Tony searched my face which must have given it away because he said, “Sorry,” and bowed his head. “My fuckin’ mouth, sometimes it gets away from me.”
“It’s okay, I know you didn’t mean anything by it.”
“I didn’t. I mean, I really didn’t.”
“It’s okay,” I said again. “Really, can we just change the subject?”
“Sure. So I hear you’re gonna be busting out of here, soon.”
“A week more,” I said softly. “Then I get to go home and deal with outpatient care and physical therapy.”
“The fun just doesn’t stop, does it?” he asked and I sighed and put on a brave smile.
“Party all the time,” I agreed.
He chuckled and leaned back and I shifted. It was hard to get comfortable, my arm still in its sling, trapping it close to my body. It didn’t really come out of this position except for the occupational and physical therapy exercises designed to strengthen it, which of course, hurt like hell.
“What’d they say about it?” he asked, gesturing to the arm.

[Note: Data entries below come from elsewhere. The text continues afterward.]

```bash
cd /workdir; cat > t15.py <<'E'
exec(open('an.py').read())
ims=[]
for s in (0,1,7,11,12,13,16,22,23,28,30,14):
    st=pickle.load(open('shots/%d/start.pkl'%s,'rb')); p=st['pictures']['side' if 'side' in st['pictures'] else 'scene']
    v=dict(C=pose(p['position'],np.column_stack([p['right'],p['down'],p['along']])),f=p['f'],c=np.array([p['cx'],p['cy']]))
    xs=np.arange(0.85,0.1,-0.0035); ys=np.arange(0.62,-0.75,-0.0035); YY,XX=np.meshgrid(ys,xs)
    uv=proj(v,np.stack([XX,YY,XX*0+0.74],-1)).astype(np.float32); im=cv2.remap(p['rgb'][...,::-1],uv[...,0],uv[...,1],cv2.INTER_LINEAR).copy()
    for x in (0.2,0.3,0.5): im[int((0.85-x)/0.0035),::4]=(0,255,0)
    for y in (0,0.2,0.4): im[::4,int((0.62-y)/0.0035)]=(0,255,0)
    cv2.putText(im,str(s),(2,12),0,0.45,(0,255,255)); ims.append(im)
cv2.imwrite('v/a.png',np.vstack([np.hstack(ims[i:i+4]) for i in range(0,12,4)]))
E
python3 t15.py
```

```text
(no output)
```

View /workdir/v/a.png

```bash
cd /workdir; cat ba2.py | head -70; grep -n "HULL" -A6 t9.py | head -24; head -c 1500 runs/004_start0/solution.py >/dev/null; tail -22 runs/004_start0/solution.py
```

“I’ll never regain full range of motion when it comes to the shoulder. It will always be stiff and ache with changes in the weather. It’s got a super long way to go, and I’m going to need help with things like brushing my hair and showering for a while still. I’m doing better with getting dressed, but still need help there, too. It’s a bitch doing anything one-handed.”
He nodded and sighed, dropping his head and turning to look at me, searching my face before saying, “Yeah, but if anybody can come back from this stronger and better than ever, I have a feeling it’s you.”